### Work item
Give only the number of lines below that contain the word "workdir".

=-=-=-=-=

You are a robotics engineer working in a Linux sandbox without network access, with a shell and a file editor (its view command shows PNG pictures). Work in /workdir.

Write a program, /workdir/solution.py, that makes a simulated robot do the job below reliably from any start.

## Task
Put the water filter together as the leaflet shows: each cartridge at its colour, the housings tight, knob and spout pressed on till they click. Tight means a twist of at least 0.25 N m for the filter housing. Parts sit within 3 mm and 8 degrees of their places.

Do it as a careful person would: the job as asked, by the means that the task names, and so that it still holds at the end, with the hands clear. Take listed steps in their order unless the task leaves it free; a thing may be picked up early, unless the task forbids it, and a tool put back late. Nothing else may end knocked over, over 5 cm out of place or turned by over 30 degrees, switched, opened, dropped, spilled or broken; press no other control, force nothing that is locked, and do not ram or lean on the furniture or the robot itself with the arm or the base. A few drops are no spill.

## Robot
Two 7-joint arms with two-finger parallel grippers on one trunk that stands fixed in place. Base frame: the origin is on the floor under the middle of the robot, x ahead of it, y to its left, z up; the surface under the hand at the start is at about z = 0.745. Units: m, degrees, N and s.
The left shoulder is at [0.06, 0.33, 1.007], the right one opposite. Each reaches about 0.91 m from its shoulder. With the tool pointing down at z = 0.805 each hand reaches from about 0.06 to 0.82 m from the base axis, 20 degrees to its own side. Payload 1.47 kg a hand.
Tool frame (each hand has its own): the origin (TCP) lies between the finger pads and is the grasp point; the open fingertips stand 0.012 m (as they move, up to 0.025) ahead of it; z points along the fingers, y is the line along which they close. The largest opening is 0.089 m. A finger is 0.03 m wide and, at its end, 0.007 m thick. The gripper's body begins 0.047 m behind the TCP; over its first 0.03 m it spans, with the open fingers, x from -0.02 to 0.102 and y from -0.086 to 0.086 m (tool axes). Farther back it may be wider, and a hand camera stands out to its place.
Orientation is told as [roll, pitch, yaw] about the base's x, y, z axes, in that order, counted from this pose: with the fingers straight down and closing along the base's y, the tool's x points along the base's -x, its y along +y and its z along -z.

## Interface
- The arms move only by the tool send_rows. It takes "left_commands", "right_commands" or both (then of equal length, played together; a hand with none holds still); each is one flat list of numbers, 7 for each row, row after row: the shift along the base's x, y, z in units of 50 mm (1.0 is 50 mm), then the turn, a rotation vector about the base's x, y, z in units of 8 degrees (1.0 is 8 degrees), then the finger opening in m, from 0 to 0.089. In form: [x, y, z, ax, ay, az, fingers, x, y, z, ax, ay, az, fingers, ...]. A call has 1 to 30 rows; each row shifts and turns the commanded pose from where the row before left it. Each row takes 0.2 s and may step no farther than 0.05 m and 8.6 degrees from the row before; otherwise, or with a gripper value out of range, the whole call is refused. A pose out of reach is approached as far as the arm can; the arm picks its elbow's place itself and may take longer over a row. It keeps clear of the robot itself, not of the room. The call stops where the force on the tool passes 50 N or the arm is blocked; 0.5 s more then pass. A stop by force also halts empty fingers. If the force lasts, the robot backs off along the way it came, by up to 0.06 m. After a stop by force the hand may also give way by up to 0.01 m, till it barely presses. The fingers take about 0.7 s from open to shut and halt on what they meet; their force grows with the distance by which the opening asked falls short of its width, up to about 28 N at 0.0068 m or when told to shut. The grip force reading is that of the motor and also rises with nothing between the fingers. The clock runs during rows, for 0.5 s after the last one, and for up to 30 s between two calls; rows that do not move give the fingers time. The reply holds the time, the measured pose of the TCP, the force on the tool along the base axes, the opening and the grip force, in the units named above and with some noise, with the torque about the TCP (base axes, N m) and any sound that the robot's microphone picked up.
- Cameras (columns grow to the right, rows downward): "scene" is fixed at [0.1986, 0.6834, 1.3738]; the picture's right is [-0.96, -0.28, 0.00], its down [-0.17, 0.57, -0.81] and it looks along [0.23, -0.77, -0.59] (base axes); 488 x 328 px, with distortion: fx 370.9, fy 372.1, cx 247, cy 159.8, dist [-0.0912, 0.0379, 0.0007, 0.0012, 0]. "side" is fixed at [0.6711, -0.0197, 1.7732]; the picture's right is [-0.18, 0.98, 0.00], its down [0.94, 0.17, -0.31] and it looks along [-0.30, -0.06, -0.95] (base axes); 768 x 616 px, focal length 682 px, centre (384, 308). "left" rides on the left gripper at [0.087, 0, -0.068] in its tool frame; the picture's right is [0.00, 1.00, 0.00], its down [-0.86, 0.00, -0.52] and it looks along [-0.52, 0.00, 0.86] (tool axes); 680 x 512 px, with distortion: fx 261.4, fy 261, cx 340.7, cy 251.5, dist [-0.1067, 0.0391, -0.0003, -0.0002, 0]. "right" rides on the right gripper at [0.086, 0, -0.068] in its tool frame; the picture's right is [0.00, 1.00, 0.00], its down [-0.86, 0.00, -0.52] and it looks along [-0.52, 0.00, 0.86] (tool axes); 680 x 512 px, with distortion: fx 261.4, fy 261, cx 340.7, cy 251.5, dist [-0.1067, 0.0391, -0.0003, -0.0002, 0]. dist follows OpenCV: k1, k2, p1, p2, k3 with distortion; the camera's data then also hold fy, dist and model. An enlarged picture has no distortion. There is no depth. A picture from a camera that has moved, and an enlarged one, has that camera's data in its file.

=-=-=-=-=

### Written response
2